Terrorism Monitor has an interesting article on the evolution al Qaeda's training doctrines. Focusing on one particularly influential jihadi strategist, Abu Mus'ab al-Suri, the report describes how his strategic thinking is affecting the shape of the al Qaeda organization today.

Anyone interested in homeland security should be aware of how terrorists are organizing their operations. In a nutshell, the article argues that al Qaeda is abandoning hierarchical organizational structures and is promoting the idea of small-cells-everywhere. The same concept has also been noted by others. Call this another data point that helps clarify the picture:

[T]he practice of "individual terrorism" is a core theme in al-Suri's most recent writings, and it is rooted in his most famous slogan: nizam, la tanzim (System, not Organization).
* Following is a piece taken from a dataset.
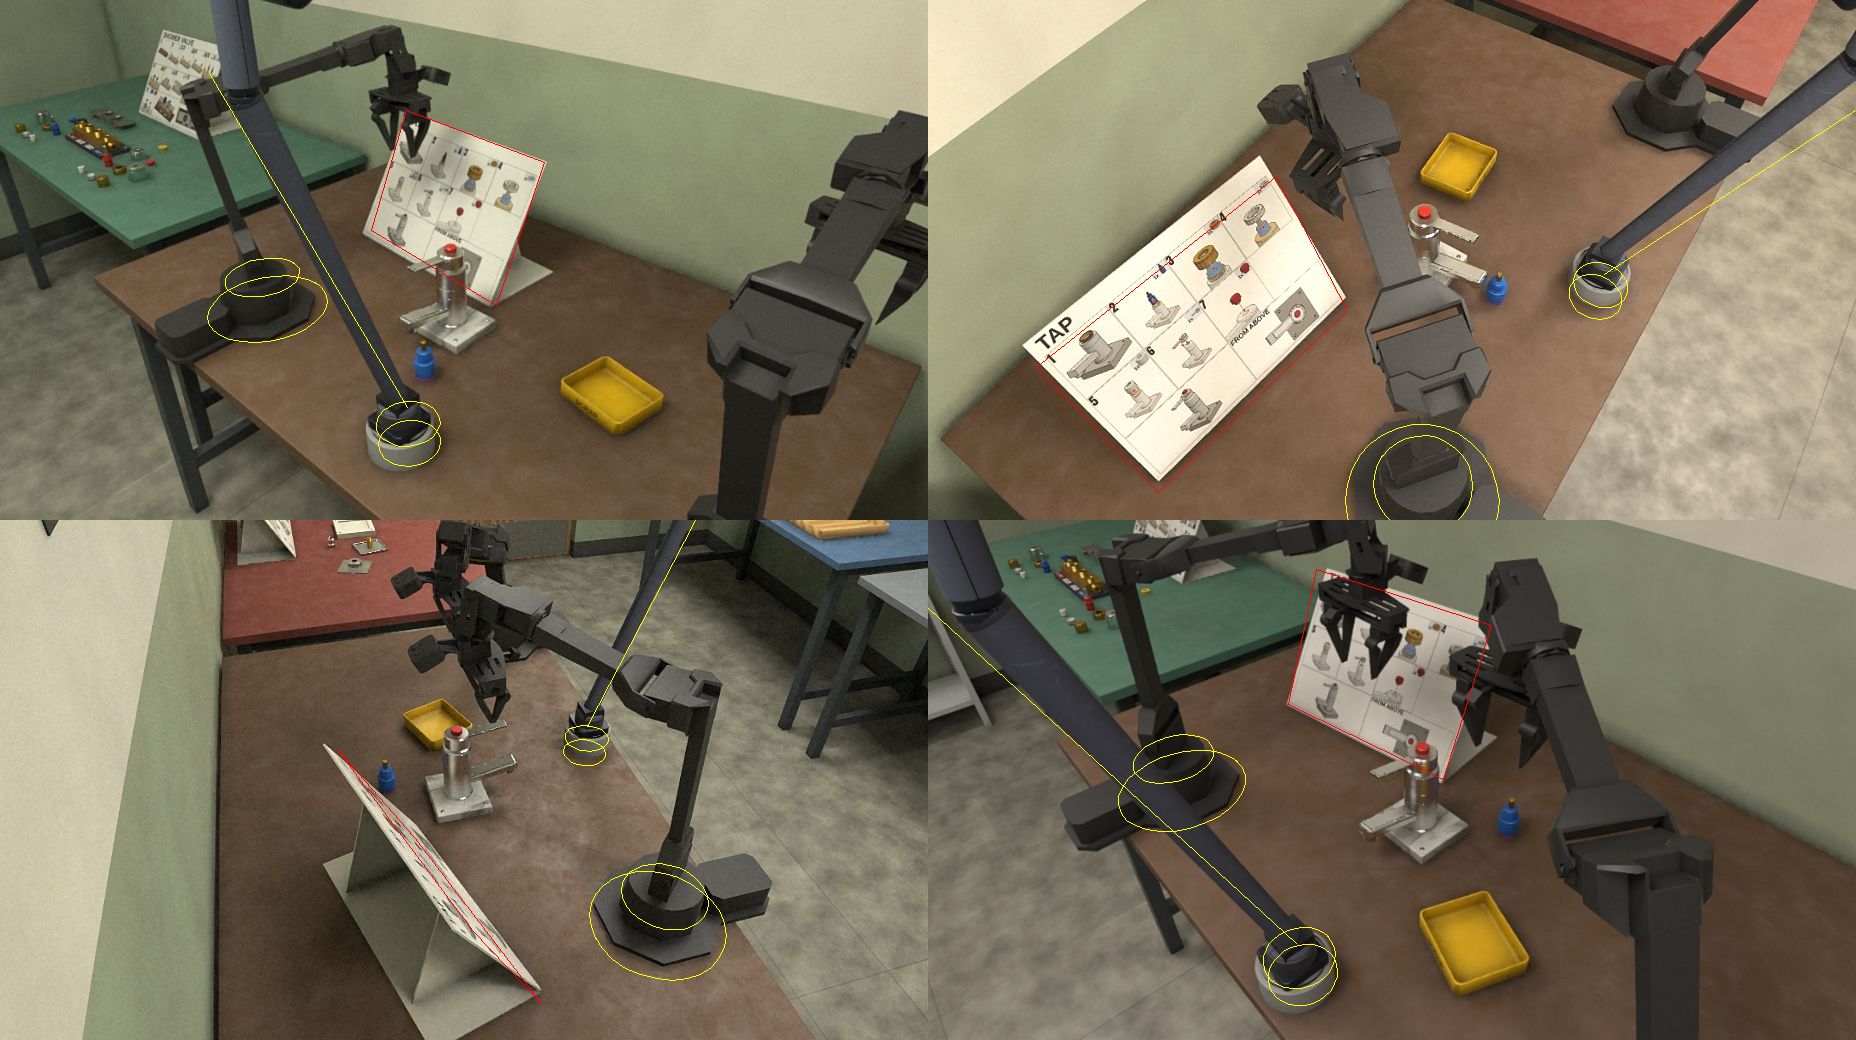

In other words, there should be "an operative system" or template available anywhere for anybody wishing to participate in the global jihad either on one's own or with a small group of trusted associates, and there should not exist any "organization for operations." Hence, the global jihadi movement should discourage any direct organizational bonds between the leadership and the operative units.

The same goal of decentralization is applied in al-Suri's training doctrines; training should be moved to "every house, every quarter and every village of the Muslim countries." ... For al-Suri, the issue is not only that of decentralization, but also of transforming the jihadi cause into a mass phenomenon.
For local homeland security professionals, it is always worth noting that terrorists are most likely to manifest themselves in small groups or individuals.

One key question is whether the jihadist cause could or would ever be picked up by a critical mass of Muslims worldwide. Mass movements tend to peter out, often before they reach this critical mass, especially when an insistence is made that fighters should be true believers in the cause.

And that's just what Al-Suri insists upon. He argues that jihadist fighters should be fully ideologically motivated for the fight. He wants true believers:
The decisive factor for successful jihadi training is the moral motivation and the desire to fight, not knowledge in the use of arms, al-Suri asserts. If the ideological program is not fully digested and the mental preparation is absent, weapons training is of no use.

In an audiotaped interview in the late 1990s, al-Suri recalled how he had second doubts about the training that many Arab volunteers received in Peshawar and in Afghanistan, especially those hailing from the Gulf countries, since they more often than not failed to share his radical ideological platform:

"I am not prepared to train [people] in shooting practices because I think they will fire back at us justifying this by the fatwas of the Muslim Brothers and the Azhar clerics … People come to us with empty heads and leave us with empty heads ... They have done nothing for Islam. This is because they have not received any ideological or doctrinal training"
From the perspective of terrorist vulnerability, it is revealing that al-Suri questions the devotion of even many of those who went to Afghanistan. This tells me that, wherever there is a terrorist group, it's never a sure bet that all of them are going to be fully committed. This is a vulnerability for them.